Discuss: Should Humanists oppose sex-selective abortions?

Humanists in Canada have long fought for the right for women to control their own fertility.

However, it is becoming increasingly apparent that East Asian immigrants in Canada are having fewer than average baby girls, suggesting that some parents may be aborting foetuses based on their gender. This has even prompted the Canadian Medical Association Journal to call for doctors to withhold the sex of a foetus until 30 weeks into a pregnancy – past the point that most physicians in Canada would perform an abortion.*

As Vancouver is home to one of the largest immigrant populations in Canada, this dilemma is especially relevant for our community. So rather than have me spout my opinions, I want you to comment here with your thoughts. Should we side with women and mothers, ensuring their right to know the sex of their foetus and their right to continue or terminate that pregnancy, or should we be trying to curb the inherit sexism of those who would abort only girls?

Obviously this issue isn’t so black and white, so I’m hoping for some though provoking answers. Our comments are moderated but we do not mean to censor. We primarily want to limit spam posts and protect the BCHA which could be held liable for anything posted here.

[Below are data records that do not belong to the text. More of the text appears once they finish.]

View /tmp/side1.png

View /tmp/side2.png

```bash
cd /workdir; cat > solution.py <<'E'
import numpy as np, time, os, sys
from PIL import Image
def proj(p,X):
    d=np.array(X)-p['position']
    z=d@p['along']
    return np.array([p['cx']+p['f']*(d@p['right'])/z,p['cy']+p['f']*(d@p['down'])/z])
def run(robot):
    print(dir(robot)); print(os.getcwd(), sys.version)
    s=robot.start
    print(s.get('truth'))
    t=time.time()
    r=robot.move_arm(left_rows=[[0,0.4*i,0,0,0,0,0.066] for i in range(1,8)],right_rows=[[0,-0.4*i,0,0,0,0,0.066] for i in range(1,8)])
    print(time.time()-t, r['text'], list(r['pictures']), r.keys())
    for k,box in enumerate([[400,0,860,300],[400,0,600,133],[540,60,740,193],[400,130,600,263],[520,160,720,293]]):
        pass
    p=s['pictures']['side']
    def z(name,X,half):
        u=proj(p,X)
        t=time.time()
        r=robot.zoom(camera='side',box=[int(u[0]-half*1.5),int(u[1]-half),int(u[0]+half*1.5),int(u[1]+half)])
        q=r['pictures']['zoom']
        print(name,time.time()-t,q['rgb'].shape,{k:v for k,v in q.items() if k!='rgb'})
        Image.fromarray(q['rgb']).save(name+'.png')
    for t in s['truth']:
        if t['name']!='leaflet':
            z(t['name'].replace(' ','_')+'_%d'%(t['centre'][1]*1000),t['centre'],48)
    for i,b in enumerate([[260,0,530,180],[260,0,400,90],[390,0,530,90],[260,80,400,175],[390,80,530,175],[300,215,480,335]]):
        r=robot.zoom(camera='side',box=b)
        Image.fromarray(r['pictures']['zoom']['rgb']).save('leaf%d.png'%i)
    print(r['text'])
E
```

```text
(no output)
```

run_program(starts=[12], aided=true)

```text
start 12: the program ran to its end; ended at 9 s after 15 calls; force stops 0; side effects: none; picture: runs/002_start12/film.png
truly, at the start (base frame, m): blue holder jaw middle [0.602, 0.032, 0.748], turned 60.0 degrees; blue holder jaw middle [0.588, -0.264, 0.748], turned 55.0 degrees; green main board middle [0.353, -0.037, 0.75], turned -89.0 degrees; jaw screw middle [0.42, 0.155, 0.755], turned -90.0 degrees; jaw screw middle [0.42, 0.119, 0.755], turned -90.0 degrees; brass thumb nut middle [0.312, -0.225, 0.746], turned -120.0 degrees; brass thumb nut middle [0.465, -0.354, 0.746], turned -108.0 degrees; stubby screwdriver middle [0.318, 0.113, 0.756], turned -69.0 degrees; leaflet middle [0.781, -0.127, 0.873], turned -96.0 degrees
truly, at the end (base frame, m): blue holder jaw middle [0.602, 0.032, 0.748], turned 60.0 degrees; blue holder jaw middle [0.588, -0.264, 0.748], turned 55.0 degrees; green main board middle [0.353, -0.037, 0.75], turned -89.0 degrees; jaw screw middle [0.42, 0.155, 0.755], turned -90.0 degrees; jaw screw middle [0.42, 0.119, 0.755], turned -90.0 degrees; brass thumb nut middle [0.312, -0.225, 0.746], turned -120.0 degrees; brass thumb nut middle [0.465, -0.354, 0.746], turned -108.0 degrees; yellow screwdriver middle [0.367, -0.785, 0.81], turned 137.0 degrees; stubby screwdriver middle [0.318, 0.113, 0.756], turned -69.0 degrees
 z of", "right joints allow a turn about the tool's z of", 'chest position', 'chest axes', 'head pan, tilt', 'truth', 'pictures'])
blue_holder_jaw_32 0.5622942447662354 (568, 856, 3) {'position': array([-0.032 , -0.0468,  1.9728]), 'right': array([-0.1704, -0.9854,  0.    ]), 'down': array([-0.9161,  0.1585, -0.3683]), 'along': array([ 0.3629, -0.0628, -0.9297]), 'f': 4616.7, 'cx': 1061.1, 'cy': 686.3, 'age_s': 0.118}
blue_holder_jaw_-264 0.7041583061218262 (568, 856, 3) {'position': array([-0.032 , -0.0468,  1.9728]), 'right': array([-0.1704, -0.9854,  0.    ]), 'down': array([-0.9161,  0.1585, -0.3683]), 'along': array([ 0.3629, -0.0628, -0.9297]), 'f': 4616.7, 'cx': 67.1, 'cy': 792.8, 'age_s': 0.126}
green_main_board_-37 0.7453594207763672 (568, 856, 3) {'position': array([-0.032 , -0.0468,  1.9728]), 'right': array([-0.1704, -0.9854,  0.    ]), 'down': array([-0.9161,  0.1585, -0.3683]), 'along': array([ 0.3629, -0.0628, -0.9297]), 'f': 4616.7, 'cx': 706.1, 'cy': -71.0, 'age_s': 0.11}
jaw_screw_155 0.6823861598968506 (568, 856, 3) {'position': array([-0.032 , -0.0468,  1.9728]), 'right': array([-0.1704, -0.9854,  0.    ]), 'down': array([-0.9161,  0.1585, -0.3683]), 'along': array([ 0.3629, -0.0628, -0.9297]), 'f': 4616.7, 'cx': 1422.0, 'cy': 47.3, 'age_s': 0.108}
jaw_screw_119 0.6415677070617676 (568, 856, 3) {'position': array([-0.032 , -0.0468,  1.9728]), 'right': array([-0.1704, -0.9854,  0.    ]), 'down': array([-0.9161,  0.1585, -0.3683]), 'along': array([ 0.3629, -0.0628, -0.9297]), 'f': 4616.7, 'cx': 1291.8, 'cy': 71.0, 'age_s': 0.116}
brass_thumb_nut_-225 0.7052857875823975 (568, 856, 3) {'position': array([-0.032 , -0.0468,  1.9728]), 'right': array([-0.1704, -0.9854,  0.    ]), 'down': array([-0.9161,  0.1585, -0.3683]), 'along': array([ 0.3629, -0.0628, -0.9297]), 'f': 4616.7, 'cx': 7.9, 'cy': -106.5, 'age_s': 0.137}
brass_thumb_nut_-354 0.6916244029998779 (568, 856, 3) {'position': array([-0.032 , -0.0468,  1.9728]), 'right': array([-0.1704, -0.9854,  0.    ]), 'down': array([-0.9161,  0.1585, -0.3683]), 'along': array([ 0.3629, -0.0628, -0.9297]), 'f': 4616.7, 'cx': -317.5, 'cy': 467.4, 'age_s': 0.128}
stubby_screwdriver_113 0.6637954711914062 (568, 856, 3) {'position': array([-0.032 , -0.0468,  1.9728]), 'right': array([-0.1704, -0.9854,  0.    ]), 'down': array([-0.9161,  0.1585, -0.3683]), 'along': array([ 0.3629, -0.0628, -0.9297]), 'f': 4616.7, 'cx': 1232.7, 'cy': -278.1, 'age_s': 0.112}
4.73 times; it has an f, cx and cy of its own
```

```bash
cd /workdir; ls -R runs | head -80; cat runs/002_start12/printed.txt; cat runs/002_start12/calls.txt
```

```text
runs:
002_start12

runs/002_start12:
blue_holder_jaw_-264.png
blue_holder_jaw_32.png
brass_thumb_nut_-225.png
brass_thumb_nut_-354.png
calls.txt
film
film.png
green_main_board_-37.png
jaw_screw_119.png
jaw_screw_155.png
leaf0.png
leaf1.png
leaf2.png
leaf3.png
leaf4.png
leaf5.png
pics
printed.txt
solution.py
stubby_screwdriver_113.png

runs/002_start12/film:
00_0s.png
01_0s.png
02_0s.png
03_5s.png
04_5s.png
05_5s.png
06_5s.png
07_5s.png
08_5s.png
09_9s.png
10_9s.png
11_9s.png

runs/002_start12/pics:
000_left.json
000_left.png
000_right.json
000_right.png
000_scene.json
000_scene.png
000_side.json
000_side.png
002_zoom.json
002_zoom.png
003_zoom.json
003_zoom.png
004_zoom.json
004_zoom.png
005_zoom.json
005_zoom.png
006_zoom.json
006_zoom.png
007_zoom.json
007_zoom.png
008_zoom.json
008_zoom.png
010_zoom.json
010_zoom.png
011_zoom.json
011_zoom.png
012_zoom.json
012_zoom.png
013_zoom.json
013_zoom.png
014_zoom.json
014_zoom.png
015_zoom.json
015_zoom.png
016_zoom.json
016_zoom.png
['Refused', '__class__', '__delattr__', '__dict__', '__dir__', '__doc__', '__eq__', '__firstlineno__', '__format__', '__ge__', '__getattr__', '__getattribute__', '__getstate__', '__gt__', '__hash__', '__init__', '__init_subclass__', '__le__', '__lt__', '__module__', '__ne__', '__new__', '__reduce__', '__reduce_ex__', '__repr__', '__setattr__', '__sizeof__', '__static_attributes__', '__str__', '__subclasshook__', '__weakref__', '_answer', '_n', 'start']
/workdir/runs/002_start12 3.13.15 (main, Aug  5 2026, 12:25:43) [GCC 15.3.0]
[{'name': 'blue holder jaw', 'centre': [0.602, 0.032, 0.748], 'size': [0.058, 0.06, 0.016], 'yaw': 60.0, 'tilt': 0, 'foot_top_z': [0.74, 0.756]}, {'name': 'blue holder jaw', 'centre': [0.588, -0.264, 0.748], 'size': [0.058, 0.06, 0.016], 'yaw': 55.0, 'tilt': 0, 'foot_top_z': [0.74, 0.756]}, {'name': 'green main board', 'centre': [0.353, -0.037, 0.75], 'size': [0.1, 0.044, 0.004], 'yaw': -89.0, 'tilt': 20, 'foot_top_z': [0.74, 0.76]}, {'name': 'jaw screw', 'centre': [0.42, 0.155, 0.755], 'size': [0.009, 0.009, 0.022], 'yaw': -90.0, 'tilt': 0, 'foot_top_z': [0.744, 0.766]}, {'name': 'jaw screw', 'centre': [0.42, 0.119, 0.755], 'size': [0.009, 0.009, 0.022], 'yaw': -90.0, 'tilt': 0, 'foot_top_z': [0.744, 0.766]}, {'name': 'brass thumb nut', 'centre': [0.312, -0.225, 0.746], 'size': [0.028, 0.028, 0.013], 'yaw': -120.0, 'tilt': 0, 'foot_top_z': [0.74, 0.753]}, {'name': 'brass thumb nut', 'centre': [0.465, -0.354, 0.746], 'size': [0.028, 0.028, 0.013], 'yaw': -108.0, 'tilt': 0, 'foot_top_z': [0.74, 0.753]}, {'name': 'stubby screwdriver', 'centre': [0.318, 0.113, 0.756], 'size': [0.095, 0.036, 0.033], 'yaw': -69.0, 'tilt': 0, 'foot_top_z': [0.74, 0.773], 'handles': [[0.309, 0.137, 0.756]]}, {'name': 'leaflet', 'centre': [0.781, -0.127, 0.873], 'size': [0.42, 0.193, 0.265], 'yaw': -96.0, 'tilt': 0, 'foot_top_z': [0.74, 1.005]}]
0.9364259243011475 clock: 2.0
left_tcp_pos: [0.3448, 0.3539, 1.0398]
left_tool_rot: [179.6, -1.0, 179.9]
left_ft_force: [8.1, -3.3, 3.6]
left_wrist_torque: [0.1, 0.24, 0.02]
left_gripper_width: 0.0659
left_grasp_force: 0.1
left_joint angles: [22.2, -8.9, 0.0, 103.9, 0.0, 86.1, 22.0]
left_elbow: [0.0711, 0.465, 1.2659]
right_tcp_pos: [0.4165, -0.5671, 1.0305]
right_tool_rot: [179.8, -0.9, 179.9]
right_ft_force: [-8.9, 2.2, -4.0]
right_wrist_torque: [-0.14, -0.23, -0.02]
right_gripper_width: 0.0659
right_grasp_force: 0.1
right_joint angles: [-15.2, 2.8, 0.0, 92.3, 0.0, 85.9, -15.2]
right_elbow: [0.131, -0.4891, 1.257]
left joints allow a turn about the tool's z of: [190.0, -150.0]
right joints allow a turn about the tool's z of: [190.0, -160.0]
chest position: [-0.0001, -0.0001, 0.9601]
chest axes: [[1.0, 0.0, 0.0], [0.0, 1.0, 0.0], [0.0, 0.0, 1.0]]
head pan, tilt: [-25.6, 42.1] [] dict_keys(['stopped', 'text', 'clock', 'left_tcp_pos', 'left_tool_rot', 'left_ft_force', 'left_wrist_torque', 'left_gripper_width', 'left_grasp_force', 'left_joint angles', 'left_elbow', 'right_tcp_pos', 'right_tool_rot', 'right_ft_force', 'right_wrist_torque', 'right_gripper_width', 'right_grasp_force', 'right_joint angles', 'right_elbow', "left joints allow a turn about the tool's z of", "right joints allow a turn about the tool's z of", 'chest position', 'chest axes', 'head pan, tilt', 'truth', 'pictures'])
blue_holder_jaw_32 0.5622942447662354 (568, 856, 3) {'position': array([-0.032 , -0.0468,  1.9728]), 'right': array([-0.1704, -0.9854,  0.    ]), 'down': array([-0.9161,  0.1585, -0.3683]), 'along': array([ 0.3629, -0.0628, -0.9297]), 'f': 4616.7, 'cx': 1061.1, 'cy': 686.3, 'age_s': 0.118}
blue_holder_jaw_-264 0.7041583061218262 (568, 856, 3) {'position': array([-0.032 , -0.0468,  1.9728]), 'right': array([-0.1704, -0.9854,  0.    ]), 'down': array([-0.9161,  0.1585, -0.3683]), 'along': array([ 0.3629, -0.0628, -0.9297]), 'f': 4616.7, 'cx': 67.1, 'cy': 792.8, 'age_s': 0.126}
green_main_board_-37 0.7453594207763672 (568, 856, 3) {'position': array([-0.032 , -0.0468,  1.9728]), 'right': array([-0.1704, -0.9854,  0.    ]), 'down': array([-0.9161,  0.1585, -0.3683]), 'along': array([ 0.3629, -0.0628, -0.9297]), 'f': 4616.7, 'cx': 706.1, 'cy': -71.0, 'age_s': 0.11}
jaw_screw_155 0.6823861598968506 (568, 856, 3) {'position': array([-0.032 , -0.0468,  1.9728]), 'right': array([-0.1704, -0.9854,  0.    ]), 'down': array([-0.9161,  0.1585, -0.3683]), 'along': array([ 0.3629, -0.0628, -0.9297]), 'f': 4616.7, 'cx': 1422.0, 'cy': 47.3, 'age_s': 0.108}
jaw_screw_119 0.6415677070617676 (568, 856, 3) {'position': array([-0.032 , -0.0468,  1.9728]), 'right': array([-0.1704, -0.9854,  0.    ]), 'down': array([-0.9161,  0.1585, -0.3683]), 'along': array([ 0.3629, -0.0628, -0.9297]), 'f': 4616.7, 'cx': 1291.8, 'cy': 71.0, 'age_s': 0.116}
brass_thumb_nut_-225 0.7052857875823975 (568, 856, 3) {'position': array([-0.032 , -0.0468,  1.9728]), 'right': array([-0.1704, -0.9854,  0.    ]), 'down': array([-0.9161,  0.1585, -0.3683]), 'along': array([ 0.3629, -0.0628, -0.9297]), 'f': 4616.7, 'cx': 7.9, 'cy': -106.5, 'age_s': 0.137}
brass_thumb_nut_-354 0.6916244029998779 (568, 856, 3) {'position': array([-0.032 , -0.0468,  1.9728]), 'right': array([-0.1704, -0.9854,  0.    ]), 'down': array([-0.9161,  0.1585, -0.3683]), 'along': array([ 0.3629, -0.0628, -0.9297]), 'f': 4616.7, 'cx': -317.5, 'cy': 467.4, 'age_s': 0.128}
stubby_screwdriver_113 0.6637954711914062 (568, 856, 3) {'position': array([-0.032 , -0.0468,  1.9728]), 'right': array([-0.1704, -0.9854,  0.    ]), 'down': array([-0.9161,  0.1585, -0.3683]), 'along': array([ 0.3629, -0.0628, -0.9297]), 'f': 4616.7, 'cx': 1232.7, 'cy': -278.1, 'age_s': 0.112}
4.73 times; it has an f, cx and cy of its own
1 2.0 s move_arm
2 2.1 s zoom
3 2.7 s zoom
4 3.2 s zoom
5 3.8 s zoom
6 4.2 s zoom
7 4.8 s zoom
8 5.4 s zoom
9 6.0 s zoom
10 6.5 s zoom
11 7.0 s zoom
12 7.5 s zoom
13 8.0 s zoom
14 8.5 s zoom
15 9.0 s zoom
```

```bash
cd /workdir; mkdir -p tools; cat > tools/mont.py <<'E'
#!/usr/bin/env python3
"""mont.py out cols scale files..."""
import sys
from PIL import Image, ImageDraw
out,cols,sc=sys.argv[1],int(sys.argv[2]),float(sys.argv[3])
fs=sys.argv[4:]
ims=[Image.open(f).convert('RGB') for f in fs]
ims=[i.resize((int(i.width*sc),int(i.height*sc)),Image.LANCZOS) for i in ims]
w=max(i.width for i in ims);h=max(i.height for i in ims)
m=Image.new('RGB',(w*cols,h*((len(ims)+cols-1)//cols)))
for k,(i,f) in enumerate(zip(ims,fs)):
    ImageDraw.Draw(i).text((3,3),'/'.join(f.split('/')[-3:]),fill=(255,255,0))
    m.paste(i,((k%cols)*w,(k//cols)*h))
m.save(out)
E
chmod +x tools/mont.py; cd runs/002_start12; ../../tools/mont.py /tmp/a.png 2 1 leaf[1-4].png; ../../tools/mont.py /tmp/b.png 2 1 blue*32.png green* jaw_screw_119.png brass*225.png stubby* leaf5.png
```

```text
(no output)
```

If you have trouble commenting, please email me.

*Note: While abortion is technically legal throughout an entire pregnancy, few doctors will perform medically-unnecessary abortions after the first trimester.

Comments on: "Discuss: Should Humanists oppose sex-selective abortions?" (5)

  1. We should absolutely oppose this because this is not the same as choice.
    A woman choosing not to have children is completely different that a woman aborting female fetuses because she has either internalized misogyny or she is pressured by her husband or inlaws to abort, and thus actively participates in gender inequality, and the propagation of the idea that males are worth more than females.

    This is an instrumentalization of misogyny, the practice of not wanting female children because they are worth less. Women should have the right to choose but we should not confuse this or give in to cultural relativism where we turn a blind eye that these ideas are accepted in our community – they are not and they should not be.

    I find this particularly disgusting because we are not talking enough about it. In Surrey for example, where there is a large South Asian population, there has been discussions of violence against women in that community. But not much has been discussed with respect to the abortion of girls. I believe that this needs to start with concerned groups because I don’t expect the Mayor to open this can of worms, given that a large chunk of her voters are South Asians, including some of the traditionalists who are very much part of the problem.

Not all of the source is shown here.